“He really means to come then?”
“Why, surely.”
“And you? Shall you like it?”
She assented a little doubtfully.
“I think I would rather live in New York,” she confessed, “but I can’t fancy Uncle there. I think that would be expecting a little too much of him. He still has friends and a few relatives in England.”
“Pretty sporting of him to break away at all,” Gregory observed, “after all these years.”
“I think it is marvellous,” she agreed. “I am sure if I hadn’t come, he’d rather go on living in that strange, smelly little house of his and read Chinese manuscripts and interpret Chinese hieroglyphics round old ornaments, and talk Chinese literature with some of the quaintest-looking people you ever saw up at the University, than do anything else in the world.”
“All the same,” Gregory remarked, “they say that a man should always return to the country of his birth to end his days.

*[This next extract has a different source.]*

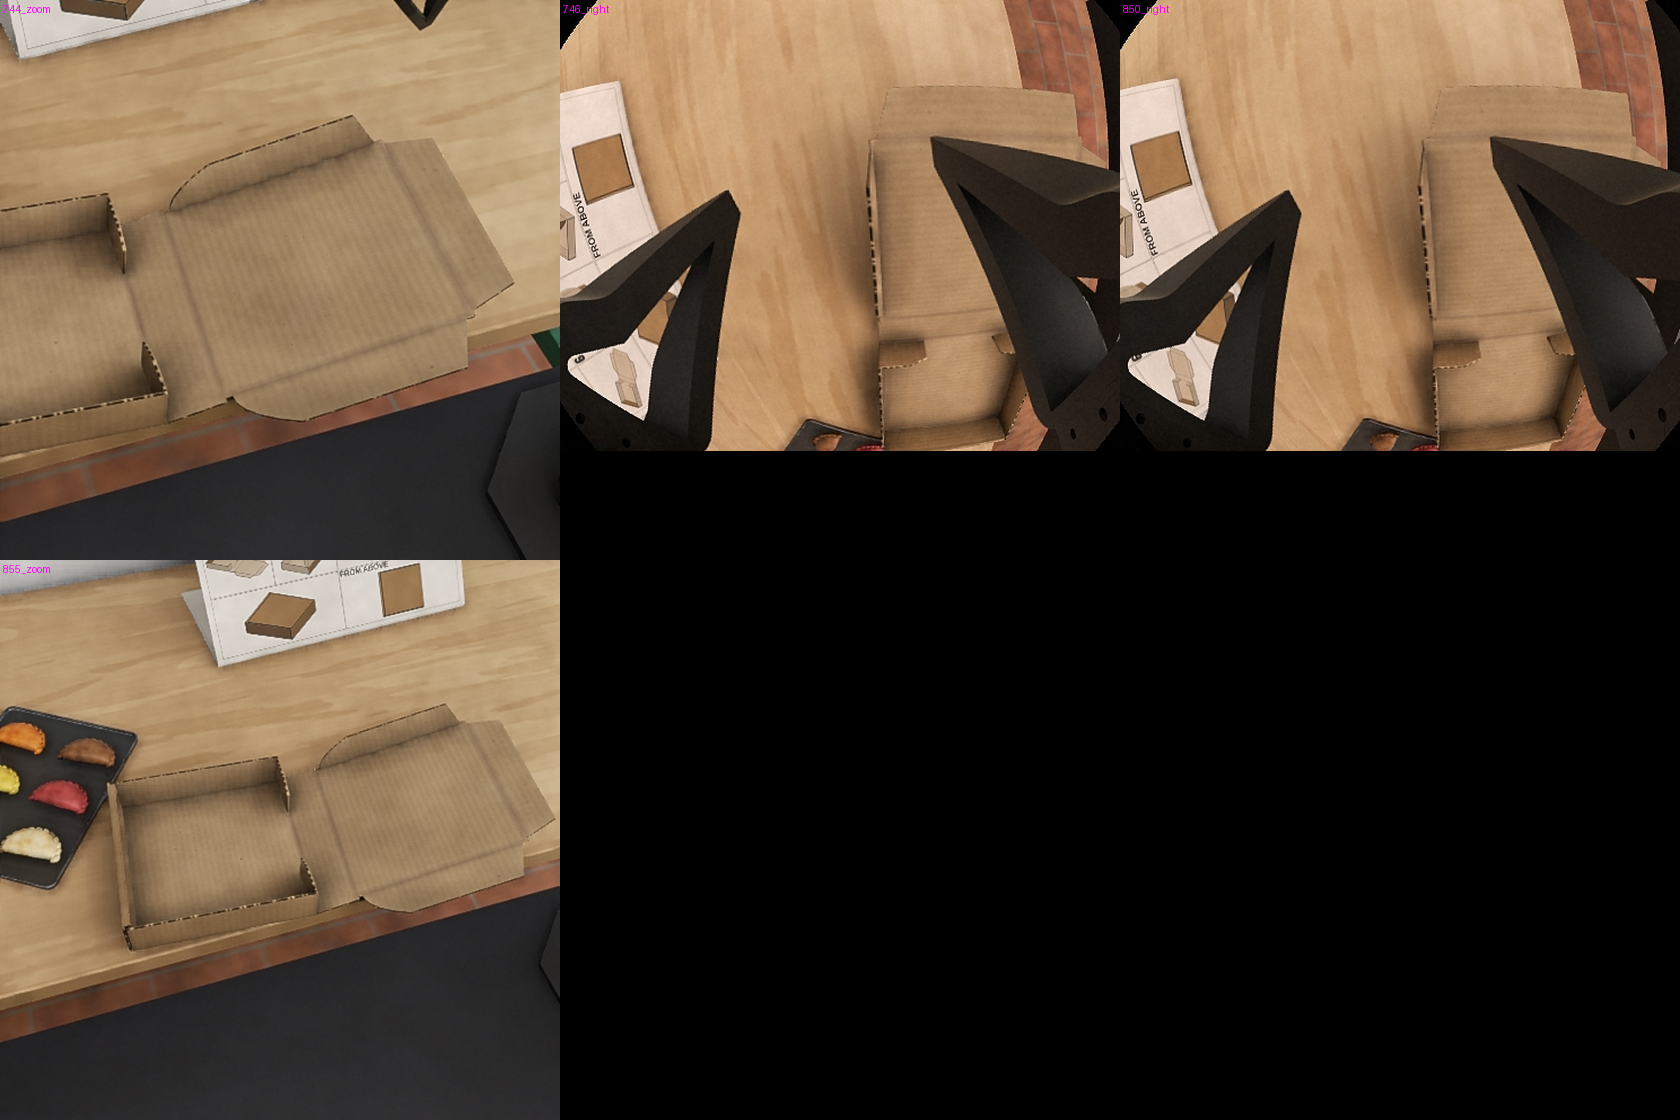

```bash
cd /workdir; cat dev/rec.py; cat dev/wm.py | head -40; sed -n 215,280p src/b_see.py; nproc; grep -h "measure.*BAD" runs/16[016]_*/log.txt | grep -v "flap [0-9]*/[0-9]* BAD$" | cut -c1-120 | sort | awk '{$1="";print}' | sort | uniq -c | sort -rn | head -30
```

Besides, China is no place for an Englishman after a certain number of years. He’d become nothing but an old fossil without the society of his own kind.”
“What a nice, consoling person you are,” she declared. “Sometimes I’ve had it on my conscience a little that I’m taking him away from the things he likes best in life.”
“I shouldn’t worry about that,” he told her. “He’ll be better at home amongst some of his old cronies, and for you—well, of course, China would be utterly impossible.”